Jack follows the title character in the events just prior to Home (and Gilead, I think?), a period in which he's bumming around St. Louis. He meets a black schoolteacher named Della, and they fall deeply in love, having principally in common the fact that they both talk like an essay by Marilynne Robinson. But Jack's love for Della is dangerous, even illegal; it means not only gossip and approbation but the possibility of being dismissed from her job at an illustrious school for black students and a break with her family, led by her father, a black separatist bishop from Memphis. Jack, whose history, as we know, includes the "corruption" of a young girl in Iowa with whom he fathered a child, has committed himself to "harmlessness," and his love for Della is anything but harmless.

For me, Jack succeeds where Home largely failed. It provides a convincing portrait of Jack as a someone who thinks very little of himself and a great deal about others, but who seems to bring chaos to their lives even still. At times this quality even takes on a kind of comic aspect, as in a strange moment when he agrees to put on the uniform of a cemetery gardener, only to realize later that the gardener is on the lam and trying to frame him for some obscure misdeed, or when he gets thrown in prison for having stolen property in his pocket--dropped there by a pickpocket panicking at the sight of the cop on the corner.

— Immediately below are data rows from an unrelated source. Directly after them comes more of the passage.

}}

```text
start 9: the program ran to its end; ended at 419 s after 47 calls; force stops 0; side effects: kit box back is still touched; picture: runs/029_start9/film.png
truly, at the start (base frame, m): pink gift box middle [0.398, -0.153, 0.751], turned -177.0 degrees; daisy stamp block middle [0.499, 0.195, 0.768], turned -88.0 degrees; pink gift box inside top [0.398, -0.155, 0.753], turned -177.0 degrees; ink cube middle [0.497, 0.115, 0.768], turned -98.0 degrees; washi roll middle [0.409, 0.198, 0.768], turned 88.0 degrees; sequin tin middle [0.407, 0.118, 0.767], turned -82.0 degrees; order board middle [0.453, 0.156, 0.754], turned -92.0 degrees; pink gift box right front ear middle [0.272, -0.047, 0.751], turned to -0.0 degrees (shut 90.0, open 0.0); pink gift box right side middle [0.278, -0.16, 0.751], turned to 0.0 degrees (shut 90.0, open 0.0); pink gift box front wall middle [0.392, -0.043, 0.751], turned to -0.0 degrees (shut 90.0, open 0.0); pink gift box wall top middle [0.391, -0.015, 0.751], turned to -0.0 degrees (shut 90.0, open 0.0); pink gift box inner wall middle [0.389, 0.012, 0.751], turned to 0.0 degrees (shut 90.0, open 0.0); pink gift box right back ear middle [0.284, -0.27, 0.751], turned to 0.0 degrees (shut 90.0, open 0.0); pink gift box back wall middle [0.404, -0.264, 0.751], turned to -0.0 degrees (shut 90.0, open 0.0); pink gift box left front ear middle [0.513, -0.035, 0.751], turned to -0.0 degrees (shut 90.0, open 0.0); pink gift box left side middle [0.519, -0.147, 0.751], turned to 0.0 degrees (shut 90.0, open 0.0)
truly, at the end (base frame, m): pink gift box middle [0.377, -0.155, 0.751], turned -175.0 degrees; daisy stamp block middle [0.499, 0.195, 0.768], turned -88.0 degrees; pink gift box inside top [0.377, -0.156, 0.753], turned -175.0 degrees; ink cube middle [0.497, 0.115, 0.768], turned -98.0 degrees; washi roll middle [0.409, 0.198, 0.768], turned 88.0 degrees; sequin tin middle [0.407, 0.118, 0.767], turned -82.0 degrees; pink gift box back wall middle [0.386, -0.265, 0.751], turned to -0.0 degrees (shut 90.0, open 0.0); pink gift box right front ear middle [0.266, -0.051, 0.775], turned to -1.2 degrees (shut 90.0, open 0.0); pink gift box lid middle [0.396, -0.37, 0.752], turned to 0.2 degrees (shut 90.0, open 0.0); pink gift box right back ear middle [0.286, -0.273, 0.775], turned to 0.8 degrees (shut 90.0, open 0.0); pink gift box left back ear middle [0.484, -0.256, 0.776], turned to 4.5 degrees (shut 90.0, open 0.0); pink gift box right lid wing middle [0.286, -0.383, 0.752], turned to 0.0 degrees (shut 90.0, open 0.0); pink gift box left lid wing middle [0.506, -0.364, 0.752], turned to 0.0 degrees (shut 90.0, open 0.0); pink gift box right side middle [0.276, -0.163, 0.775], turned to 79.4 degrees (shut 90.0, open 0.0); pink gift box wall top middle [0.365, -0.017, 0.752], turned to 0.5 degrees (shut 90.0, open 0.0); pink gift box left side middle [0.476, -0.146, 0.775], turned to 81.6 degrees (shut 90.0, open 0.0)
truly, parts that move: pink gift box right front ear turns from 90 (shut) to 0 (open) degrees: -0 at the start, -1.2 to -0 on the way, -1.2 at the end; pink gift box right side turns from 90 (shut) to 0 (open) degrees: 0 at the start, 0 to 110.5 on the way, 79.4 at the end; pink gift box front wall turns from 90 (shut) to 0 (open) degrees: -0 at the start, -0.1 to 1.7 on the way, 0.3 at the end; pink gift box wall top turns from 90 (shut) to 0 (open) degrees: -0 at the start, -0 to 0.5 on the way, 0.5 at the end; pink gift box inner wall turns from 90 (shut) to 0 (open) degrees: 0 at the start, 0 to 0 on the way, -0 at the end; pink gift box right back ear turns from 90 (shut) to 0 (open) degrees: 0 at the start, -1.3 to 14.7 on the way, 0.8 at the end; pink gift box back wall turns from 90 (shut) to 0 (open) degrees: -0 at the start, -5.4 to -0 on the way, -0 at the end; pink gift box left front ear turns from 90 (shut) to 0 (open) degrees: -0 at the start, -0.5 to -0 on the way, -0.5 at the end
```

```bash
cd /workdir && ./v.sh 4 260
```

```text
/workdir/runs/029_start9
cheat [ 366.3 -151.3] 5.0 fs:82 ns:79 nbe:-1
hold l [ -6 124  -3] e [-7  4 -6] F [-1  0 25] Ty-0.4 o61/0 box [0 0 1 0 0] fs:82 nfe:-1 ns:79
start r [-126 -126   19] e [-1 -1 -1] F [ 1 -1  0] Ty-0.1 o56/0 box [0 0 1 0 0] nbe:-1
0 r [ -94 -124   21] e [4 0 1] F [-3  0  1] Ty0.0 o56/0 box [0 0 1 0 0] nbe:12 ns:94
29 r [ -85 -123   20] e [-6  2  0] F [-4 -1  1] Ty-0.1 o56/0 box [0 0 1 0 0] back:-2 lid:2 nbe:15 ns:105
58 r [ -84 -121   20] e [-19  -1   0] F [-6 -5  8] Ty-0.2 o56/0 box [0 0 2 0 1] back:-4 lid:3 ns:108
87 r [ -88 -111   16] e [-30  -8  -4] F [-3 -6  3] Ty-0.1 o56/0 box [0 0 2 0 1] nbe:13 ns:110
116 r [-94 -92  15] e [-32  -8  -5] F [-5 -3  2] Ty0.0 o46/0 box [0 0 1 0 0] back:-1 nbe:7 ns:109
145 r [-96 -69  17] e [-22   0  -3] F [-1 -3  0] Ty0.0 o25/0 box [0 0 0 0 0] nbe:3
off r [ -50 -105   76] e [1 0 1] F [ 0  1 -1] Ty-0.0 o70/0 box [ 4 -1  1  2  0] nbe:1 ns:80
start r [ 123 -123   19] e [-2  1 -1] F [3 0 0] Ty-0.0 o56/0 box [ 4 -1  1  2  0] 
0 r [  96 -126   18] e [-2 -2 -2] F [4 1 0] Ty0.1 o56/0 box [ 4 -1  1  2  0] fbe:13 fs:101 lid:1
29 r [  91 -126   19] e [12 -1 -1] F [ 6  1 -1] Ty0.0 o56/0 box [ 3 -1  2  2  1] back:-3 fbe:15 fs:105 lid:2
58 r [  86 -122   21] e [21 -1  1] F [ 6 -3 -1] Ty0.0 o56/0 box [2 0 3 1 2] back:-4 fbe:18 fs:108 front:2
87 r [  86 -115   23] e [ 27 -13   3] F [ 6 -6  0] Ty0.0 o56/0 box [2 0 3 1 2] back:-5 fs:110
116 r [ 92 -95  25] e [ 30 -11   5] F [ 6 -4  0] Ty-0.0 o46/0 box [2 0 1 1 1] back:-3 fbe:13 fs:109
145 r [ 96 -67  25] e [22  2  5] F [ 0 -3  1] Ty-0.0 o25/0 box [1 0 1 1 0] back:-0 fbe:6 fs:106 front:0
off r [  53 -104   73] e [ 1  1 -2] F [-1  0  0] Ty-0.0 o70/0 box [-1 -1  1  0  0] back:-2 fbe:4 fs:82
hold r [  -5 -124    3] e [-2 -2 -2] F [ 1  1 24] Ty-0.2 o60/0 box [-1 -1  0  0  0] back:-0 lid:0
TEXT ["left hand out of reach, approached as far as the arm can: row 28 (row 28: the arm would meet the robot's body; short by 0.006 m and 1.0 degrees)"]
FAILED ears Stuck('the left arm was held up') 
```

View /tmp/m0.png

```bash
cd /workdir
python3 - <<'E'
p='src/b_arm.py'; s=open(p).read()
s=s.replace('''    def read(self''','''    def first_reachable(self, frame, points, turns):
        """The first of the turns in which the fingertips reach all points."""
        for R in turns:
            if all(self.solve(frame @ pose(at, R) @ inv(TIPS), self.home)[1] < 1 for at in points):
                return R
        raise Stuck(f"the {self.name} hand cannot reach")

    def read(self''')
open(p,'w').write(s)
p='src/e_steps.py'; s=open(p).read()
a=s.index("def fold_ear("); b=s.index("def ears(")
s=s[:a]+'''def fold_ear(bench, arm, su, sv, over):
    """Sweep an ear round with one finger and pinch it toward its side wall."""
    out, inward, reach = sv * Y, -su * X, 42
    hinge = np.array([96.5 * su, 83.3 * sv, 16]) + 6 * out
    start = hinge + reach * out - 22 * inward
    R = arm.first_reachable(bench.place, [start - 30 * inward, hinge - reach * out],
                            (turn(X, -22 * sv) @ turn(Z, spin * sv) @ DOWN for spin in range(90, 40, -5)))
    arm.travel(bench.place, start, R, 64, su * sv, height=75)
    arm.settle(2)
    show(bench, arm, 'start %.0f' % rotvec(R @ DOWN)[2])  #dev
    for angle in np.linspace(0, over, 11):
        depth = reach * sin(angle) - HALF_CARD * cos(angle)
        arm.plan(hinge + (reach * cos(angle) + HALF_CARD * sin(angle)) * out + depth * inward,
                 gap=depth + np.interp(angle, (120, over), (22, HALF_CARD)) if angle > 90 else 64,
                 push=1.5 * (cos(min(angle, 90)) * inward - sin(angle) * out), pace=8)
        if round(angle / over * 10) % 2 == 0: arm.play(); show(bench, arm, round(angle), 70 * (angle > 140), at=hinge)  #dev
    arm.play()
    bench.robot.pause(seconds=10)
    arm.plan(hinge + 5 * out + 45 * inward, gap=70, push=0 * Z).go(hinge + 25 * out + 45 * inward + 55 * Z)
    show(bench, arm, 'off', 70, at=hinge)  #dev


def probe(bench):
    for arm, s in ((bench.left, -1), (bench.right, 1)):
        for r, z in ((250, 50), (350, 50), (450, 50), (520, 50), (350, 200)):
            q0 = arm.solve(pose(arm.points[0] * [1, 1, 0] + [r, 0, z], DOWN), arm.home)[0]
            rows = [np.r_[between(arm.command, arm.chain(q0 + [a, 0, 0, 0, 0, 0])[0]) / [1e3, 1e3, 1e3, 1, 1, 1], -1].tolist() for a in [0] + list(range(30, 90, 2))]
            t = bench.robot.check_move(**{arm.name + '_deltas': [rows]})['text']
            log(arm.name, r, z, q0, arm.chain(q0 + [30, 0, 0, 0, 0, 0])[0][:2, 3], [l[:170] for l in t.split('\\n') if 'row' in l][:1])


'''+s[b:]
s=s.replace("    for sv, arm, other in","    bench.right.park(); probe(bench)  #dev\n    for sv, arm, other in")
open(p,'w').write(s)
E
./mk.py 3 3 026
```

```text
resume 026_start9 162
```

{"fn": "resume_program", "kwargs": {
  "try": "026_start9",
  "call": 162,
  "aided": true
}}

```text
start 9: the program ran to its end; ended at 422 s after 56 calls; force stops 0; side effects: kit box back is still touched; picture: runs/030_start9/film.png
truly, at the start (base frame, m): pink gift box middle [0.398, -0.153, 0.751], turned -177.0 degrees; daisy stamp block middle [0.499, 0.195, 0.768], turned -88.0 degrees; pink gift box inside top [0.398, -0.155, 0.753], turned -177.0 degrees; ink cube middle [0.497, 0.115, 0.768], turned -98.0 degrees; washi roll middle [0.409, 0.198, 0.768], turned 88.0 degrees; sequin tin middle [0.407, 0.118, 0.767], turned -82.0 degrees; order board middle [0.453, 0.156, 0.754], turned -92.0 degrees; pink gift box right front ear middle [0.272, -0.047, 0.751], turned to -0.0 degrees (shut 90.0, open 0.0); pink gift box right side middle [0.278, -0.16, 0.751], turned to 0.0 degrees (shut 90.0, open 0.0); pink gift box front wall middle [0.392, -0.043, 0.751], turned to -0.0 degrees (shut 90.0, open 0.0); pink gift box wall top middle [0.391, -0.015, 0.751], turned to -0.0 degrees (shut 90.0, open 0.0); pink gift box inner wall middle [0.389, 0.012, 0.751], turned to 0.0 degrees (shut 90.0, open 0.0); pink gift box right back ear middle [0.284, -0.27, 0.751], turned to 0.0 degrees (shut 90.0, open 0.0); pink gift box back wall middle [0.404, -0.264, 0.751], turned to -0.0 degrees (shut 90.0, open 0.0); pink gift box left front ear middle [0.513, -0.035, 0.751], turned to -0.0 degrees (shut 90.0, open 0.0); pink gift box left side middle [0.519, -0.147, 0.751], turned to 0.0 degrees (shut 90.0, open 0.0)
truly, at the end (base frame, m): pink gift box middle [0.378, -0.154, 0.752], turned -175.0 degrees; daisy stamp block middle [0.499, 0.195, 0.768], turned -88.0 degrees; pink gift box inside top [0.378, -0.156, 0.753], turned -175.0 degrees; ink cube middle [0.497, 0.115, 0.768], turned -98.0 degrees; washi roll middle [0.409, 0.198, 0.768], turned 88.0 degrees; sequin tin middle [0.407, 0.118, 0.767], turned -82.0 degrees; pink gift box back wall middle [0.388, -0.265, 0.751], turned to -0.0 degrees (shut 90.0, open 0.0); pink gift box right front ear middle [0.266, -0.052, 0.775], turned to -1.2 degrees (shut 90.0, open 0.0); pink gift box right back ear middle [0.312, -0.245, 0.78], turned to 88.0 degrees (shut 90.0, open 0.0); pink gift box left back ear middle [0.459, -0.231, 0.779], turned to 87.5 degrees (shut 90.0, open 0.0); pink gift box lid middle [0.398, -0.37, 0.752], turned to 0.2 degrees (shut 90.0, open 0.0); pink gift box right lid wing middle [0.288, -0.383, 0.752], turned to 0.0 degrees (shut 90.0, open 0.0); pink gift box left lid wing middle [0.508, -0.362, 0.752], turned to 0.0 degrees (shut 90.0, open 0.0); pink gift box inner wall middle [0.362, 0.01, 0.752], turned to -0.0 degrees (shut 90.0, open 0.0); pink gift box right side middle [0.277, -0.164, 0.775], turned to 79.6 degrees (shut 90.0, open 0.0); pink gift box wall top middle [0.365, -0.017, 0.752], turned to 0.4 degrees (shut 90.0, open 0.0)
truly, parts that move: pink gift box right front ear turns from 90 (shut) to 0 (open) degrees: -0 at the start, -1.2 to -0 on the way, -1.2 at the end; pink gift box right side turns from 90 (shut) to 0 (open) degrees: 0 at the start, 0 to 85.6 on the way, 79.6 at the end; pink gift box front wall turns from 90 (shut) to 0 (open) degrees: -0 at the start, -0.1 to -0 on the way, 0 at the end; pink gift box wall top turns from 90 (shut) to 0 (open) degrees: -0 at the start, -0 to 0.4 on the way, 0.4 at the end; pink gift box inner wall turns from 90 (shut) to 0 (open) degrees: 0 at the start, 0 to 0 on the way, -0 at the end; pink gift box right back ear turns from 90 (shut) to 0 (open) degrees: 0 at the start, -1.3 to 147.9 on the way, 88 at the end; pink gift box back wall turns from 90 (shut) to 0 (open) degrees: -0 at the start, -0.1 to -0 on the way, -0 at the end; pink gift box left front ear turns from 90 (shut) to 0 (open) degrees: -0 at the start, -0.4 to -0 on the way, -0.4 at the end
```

These episodes are droll, but they are intimations of the darker facts of Jack's life, in which is good intentions have all turned sour. Though Jack's love for Della and his love for her are never in question, Jack spends much of the novel pursuing and abandoning her, unable to overcome the quite reasonable belief that his love is a threat or a poison.

I'm actually not surprised that Jack was notably panned in the New York Times this week by Dwight Garner, who finds Robinson's prose "airless." She has a love for abstract nouns that seems to me uniquely Protestant, insofar as Protestantism must construct a faith without the material comfort of the real presence; in Robinson's novels drama works less on the street or in the mind than in the soul, which is the realest thing there is, as Della tells the atheist Jack:

"We all have souls, true?"

He laughed. "Please go on."

"We do. We know this, but just because it's a habit to believe it, not because it is really visible to us most of the time. But once in a lifetime, you look at a stranger and you see a soul, a glorious presence out of place in the world. And if you love God, every choice is made for you. There is no turning away. You've seen the mystery--you've seen what life is about. What it's for. And a soul has no earthly qualities, no history among the things of this world, no guilt or injury or failure. No more than a flame would have. There is nothing to be sad about it except that it is a holy human soul. And it is a miracle when you recognize it."

The other side of this quality is that the novel can seem spectral when you want most for it to be down to earth. It's a novel, after all, about an interracial relationship under Jim Crow, and it's set across more than one black church across the urban heartland of America. Robinson gives the reader numerous black churchmen and churchwomen, tenderly and thoughtfully written, including Della's father, who is gracious to Jack even as he tells him that he will disown Della if she marries him, and yet something of the possible immiseration and violence--the real material stakes of the decision Jack and Della are making--seems just beyond the novel's grasp.

Actually, maybe what the novel is missing most is a sense of anger: why should Della and Jack, two perfectly matched people, not be permitted to be together? I'm reminded of the long digression in Gilead about the Reverend Ames' ancestor who fought for abolition. But that's a different family, and not so much like this pair of dreamers, whose challenge is to accept that the promise of love can outweigh the fear of ruin. Jack's character and situation are unique, but we all must embrace the fact that to love another person grants the power, not always voluntarily wielded, to harm them. Though Jack never quite captures the drama of the soul as powerfully as Gilead or Lila, it is compassionate and a little sweet.